Just 19 percent of public beaches monitored in 2016 and 2017 exceeded E. coli limits, according to a state Department of Environmental Quality report. That was down from 25 percent in 2015 and 27 percent in 2012.

And a trio of beaches along the Grand Traverse Bay are now less likely to show up on that list. That’s because the nonprofit Watershed Center Grand Traverse Bay — using about $2 million in federal Great Lakes Restoration grants — took steps to reduce runoff pollution in recent years.

Bridge Magazine recently spoke with Sarah U’Ren, the nonprofit’s program director, about that effort. The conversation has been edited for length and clarity.

Bridge: What beaches would you point to as success stories?

U’Ren: We’ve done three projects specifically targeting elevated levels of beach E. coli. Our most successful is Suttons Bay (about 15 miles north of Traverse City.) Before the project, we had to post health advisories about once every-other-year.

Bridge: Every-other-year doesn’t sound too bad.

U’Ren: Our beaches up here are really super clean. It’s not like Chicago, where a beach might be closed half the summer. But Traverse City and the region thrives on tourism. So if any of our beaches close, it's in the news. People are worried about it and they want to make sure they're not swimming in bad water. It’s not good for the economy.

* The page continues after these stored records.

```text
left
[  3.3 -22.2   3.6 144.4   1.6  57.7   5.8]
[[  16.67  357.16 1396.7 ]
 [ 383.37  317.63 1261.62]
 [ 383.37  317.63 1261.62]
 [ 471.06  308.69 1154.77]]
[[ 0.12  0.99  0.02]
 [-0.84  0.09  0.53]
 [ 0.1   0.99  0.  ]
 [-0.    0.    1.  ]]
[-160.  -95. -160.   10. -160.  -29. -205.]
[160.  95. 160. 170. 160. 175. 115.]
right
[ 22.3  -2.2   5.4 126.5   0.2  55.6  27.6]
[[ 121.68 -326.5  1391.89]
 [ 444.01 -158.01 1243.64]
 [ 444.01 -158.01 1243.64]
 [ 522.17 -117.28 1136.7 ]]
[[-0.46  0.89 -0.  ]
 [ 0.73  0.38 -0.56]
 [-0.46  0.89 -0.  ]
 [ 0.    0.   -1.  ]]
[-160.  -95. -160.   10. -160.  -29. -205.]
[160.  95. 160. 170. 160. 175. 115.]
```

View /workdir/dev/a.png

Bridge: What did the Suttons Bay project look like?

U’Ren: We installed 18 rain gardens throughout the village in 2013 along with an underground infiltration trench. The point: E. coli was coming from stormwater runoff that was picking up all the nasty things along the roads and parking lots. It would flow into storm drains that outlet next to beaches; that’s what we see here and in a lot of places across Michigan. Now the rain gardens in Suttons Bay are really thriving, keeping wastewater from flowing onto beaches.

Bridge: What about your group’s other projects?

U’Ren: Our other success stories are at two beaches in Traverse City — Bryant Park and East Bay Park. In one case, we used green infrastructure and in the other, we used an anti-microbial filter (that system, in Bryant Park, included a series of tanks to remove trash and sediment before the water flowed into an underground filter that removed microbes.)

Bridge: Where was the E. coli coming from on those beaches?

U’Ren: In East Bay Park, the E. coli problem was caused by a lot of racoons living in a storm drain. A camera survey showed lots of racoon eyes staring back at them, and they also found lots of racoon feces. In Bryant Park, it was animals like deer.

Bridge: That sounds like an important piece of addressing this — figuring out where the E. coli is coming from.  

U’Ren: We just wanted to know if it’s human or not. If it’s human, it could be dirty diapers or a leak in the sanitary system — someone’s dumping something. That tells you which way to go with your management efforts. Once you know your source of E. coli, that’s half the battle.